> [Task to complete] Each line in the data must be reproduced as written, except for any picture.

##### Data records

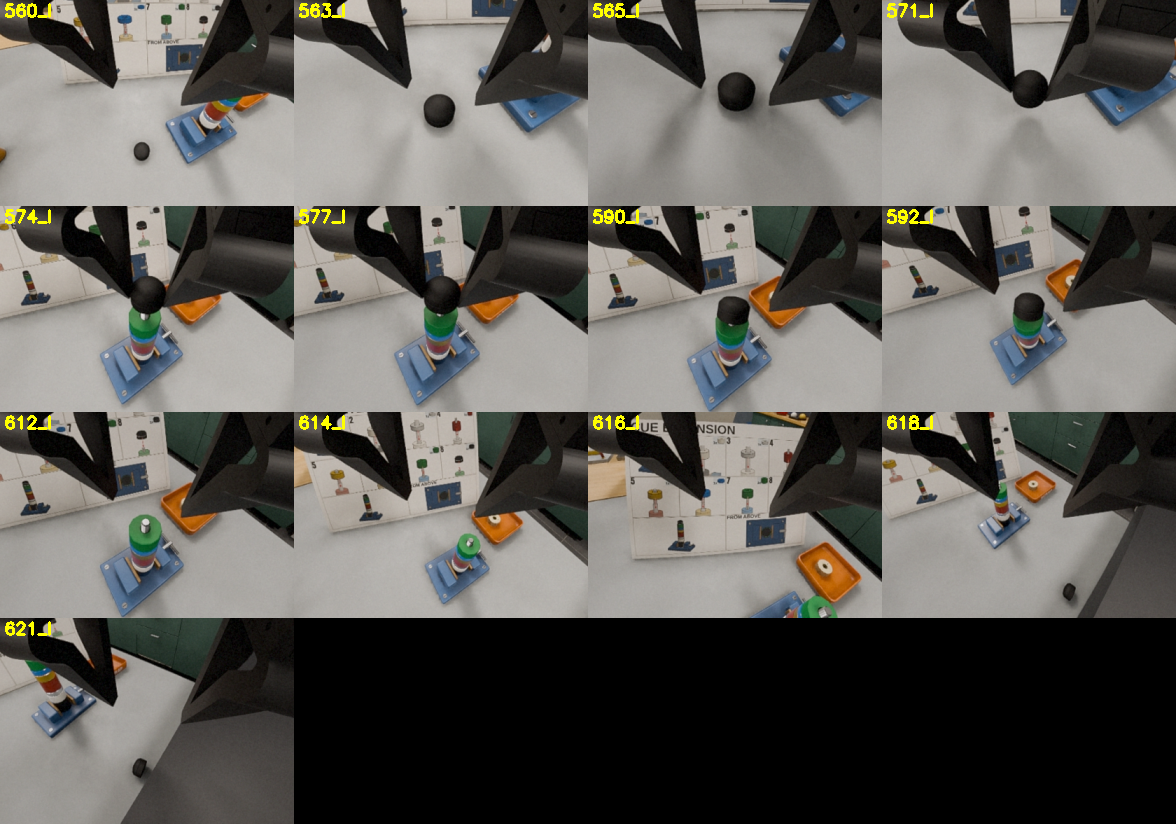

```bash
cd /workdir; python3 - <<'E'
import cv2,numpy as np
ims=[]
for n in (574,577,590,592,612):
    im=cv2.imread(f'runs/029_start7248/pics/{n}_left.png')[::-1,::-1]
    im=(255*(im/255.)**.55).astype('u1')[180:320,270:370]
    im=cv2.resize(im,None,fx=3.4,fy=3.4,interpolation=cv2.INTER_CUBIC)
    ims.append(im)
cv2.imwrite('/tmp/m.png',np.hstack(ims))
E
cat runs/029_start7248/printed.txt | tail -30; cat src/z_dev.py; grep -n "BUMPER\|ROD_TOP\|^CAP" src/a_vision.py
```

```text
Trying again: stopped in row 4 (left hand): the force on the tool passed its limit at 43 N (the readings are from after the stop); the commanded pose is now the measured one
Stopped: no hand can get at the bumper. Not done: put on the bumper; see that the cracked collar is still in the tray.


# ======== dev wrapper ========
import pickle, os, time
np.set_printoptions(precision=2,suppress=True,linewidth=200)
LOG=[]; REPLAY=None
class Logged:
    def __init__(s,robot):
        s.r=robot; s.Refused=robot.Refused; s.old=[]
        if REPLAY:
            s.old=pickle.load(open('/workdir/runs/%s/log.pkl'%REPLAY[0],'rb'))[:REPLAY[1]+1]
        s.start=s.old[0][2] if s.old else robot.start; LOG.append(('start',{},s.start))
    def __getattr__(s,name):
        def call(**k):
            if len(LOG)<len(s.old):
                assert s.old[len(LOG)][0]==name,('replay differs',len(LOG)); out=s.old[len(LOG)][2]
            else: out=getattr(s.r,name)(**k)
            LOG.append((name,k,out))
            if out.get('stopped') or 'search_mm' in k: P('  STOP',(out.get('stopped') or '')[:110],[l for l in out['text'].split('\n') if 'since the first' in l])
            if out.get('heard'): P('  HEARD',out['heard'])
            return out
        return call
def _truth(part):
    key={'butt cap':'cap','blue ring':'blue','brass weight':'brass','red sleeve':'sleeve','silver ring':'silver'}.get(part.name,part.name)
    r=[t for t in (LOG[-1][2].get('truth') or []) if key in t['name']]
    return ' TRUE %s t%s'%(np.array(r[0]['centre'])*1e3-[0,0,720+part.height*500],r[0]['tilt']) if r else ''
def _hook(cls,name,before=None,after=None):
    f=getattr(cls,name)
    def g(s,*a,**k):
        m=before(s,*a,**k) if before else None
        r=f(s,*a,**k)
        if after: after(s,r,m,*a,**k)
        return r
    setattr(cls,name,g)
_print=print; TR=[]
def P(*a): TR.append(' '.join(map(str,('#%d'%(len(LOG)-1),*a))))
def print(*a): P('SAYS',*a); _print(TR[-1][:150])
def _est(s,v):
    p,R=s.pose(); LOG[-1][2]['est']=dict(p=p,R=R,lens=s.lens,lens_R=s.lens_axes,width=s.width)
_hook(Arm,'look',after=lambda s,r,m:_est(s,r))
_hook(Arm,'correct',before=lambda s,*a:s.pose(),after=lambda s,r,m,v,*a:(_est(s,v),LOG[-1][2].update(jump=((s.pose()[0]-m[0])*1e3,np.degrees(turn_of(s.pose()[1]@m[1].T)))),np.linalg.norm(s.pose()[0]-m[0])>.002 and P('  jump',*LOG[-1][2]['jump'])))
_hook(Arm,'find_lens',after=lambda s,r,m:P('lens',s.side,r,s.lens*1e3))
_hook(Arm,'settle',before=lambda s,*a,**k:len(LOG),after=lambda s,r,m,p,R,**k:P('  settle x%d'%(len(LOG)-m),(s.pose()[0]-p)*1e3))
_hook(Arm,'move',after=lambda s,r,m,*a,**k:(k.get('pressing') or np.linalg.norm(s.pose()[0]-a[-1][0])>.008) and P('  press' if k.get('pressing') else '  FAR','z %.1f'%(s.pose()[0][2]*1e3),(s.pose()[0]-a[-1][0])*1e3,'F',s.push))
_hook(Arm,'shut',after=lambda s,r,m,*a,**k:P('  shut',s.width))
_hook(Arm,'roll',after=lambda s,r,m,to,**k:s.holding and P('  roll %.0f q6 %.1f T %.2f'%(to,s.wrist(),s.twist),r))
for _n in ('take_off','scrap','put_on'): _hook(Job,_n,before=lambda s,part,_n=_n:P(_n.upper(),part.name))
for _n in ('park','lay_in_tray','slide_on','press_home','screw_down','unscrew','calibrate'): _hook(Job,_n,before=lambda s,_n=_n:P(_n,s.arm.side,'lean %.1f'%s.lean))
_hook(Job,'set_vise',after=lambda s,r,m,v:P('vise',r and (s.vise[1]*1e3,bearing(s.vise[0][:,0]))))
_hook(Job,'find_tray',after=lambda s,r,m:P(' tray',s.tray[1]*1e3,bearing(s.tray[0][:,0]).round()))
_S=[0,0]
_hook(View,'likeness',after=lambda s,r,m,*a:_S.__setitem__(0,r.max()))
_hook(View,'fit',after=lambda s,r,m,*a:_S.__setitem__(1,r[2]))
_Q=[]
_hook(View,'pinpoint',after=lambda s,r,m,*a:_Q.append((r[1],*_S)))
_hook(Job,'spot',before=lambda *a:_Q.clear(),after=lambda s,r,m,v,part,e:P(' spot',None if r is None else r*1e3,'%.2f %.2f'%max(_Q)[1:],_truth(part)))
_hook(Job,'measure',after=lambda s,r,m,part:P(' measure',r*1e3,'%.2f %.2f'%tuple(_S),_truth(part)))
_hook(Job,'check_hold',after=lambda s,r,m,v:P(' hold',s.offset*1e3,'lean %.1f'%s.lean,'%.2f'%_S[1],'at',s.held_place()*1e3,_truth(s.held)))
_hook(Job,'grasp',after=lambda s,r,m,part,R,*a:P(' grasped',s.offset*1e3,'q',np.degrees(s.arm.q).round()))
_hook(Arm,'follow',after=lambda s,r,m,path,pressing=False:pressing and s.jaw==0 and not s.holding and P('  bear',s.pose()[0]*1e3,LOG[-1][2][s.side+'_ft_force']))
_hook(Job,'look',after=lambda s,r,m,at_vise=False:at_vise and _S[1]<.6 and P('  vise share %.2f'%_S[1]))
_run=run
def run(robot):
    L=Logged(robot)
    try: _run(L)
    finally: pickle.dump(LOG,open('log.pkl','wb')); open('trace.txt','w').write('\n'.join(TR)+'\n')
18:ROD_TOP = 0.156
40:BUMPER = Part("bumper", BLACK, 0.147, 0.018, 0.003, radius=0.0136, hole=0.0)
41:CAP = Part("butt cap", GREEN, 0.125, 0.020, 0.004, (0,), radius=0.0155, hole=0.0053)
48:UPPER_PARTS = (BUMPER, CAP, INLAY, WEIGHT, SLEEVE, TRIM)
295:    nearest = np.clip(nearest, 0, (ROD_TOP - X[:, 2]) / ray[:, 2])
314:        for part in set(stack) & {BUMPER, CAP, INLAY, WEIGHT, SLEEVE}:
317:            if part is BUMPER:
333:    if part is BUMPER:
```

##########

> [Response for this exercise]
```bash
cd /workdir; python3 - <<'E'
import cv2,numpy as np
ims=[]
for n in (574,577,590,592,612):
    im=cv2.imread(f'runs/029_start7248/pics/{n}_left.png')[::-1,::-1]
    im=(255*(im/255.)**.55).astype('u1')[180:320,270:370]
    im=cv2.resize(im,None,fx=3.4,fy=3.4,interpolation=cv2.INTER_CUBIC)
    ims.append(im)
cv2.imwrite('/tmp/m.png',np.hstack(ims))
E
cat runs/029_start7248/printed.txt | tail -30; cat src/z_dev.py; grep -n "BUMPER\|ROD_TOP\|^CAP" src/a_vision.py
```

```text
Trying again: stopped in row 4 (left hand): the force on the tool passed its limit at 43 N (the readings are from after the stop); the commanded pose is now the measured one
Stopped: no hand can get at the bumper. Not done: put on the bumper; see that the cracked collar is still in the tray.


# ======== dev wrapper ========
import pickle, os, time
np.set_printoptions(precision=2,suppress=True,linewidth=200)
LOG=[]; REPLAY=None
class Logged:
    def __init__(s,robot):
        s.r=robot; s.Refused=robot.Refused; s.old=[]
        if REPLAY:
            s.old=pickle.load(open('/workdir/runs/%s/log.pkl'%REPLAY[0],'rb'))[:REPLAY[1]+1]
        s.start=s.old[0][2] if s.old else robot.start; LOG.append(('start',{},s.start))
    def __getattr__(s,name):
        def call(**k):
            if len(LOG)<len(s.old):
                assert s.old[len(LOG)][0]==name,('replay differs',len(LOG)); out=s.old[len(LOG)][2]
            else: out=getattr(s.r,name)(**k)
            LOG.append((name,k,out))
            if out.get('stopped') or 'search_mm' in k: P('  STOP',(out.get('stopped') or '')[:110],[l for l in out['text'].split('\n') if 'since the first' in l])
            if out.get('heard'): P('  HEARD',out['heard'])
            return out
        return call
def _truth(part):
    key={'butt cap':'cap','blue ring':'blue','brass weight':'brass','red sleeve':'sleeve','silver ring':'silver'}.get(part.name,part.name)
    r=[t for t in (LOG[-1][2].get('truth') or []) if key in t['name']]
    return ' TRUE %s t%s'%(np.array(r[0]['centre'])*1e3-[0,0,720+part.height*500],r[0]['tilt']) if r else ''
def _hook(cls,name,before=None,after=None):
    f=getattr(cls,name)
    def g(s,*a,**k):
        m=before(s,*a,**k) if before else None
        r=f(s,*a,**k)
        if after: after(s,r,m,*a,**k)
        return r
    setattr(cls,name,g)
_print=print; TR=[]
def P(*a): TR.append(' '.join(map(str,('#%d'%(len(LOG)-1),*a))))
def print(*a): P('SAYS',*a); _print(TR[-1][:150])
def _est(s,v):
    p,R=s.pose(); LOG[-1][2]['est']=dict(p=p,R=R,lens=s.lens,lens_R=s.lens_axes,width=s.width)
_hook(Arm,'look',after=lambda s,r,m:_est(s,r))
_hook(Arm,'correct',before=lambda s,*a:s.pose(),after=lambda s,r,m,v,*a:(_est(s,v),LOG[-1][2].update(jump=((s.pose()[0]-m[0])*1e3,np.degrees(turn_of(s.pose()[1]@m[1].T)))),np.linalg.norm(s.pose()[0]-m[0])>.002 and P('  jump',*LOG[-1][2]['jump'])))
_hook(Arm,'find_lens',after=lambda s,r,m:P('lens',s.side,r,s.lens*1e3))
_hook(Arm,'settle',before=lambda s,*a,**k:len(LOG),after=lambda s,r,m,p,R,**k:P('  settle x%d'%(len(LOG)-m),(s.pose()[0]-p)*1e3))
_hook(Arm,'move',after=lambda s,r,m,*a,**k:(k.get('pressing') or np.linalg.norm(s.pose()[0]-a[-1][0])>.008) and P('  press' if k.get('pressing') else '  FAR','z %.1f'%(s.pose()[0][2]*1e3),(s.pose()[0]-a[-1][0])*1e3,'F',s.push))
_hook(Arm,'shut',after=lambda s,r,m,*a,**k:P('  shut',s.width))
_hook(Arm,'roll',after=lambda s,r,m,to,**k:s.holding and P('  roll %.0f q6 %.1f T %.2f'%(to,s.wrist(),s.twist),r))
for _n in ('take_off','scrap','put_on'): _hook(Job,_n,before=lambda s,part,_n=_n:P(_n.upper(),part.name))
for _n in ('park','lay_in_tray','slide_on','press_home','screw_down','unscrew','calibrate'): _hook(Job,_n,before=lambda s,_n=_n:P(_n,s.arm.side,'lean %.1f'%s.lean))
_hook(Job,'set_vise',after=lambda s,r,m,v:P('vise',r and (s.vise[1]*1e3,bearing(s.vise[0][:,0]))))
_hook(Job,'find_tray',after=lambda s,r,m:P(' tray',s.tray[1]*1e3,bearing(s.tray[0][:,0]).round()))
_S=[0,0]
_hook(View,'likeness',after=lambda s,r,m,*a:_S.__setitem__(0,r.max()))
_hook(View,'fit',after=lambda s,r,m,*a:_S.__setitem__(1,r[2]))
_Q=[]
_hook(View,'pinpoint',after=lambda s,r,m,*a:_Q.append((r[1],*_S)))
_hook(Job,'spot',before=lambda *a:_Q.clear(),after=lambda s,r,m,v,part,e:P(' spot',None if r is None else r*1e3,'%.2f %.2f'%max(_Q)[1:],_truth(part)))
_hook(Job,'measure',after=lambda s,r,m,part:P(' measure',r*1e3,'%.2f %.2f'%tuple(_S),_truth(part)))
_hook(Job,'check_hold',after=lambda s,r,m,v:P(' hold',s.offset*1e3,'lean %.1f'%s.lean,'%.2f'%_S[1],'at',s.held_place()*1e3,_truth(s.held)))
_hook(Job,'grasp',after=lambda s,r,m,part,R,*a:P(' grasped',s.offset*1e3,'q',np.degrees(s.arm.q).round()))
_hook(Arm,'follow',after=lambda s,r,m,path,pressing=False:pressing and s.jaw==0 and not s.holding and P('  bear',s.pose()[0]*1e3,LOG[-1][2][s.side+'_ft_force']))
_hook(Job,'look',after=lambda s,r,m,at_vise=False:at_vise and _S[1]<.6 and P('  vise share %.2f'%_S[1]))
_run=run
def run(robot):
    L=Logged(robot)
    try: _run(L)
    finally: pickle.dump(LOG,open('log.pkl','wb')); open('trace.txt','w').write('\n'.join(TR)+'\n')
18:ROD_TOP = 0.156
40:BUMPER = Part("bumper", BLACK, 0.147, 0.018, 0.003, radius=0.0136, hole=0.0)
41:CAP = Part("butt cap", GREEN, 0.125, 0.020, 0.004, (0,), radius=0.0155, hole=0.0053)
48:UPPER_PARTS = (BUMPER, CAP, INLAY, WEIGHT, SLEEVE, TRIM)
295:    nearest = np.clip(nearest, 0, (ROD_TOP - X[:, 2]) / ray[:, 2])
314:        for part in set(stack) & {BUMPER, CAP, INLAY, WEIGHT, SLEEVE}:
317:            if part is BUMPER:
333:    if part is BUMPER:
```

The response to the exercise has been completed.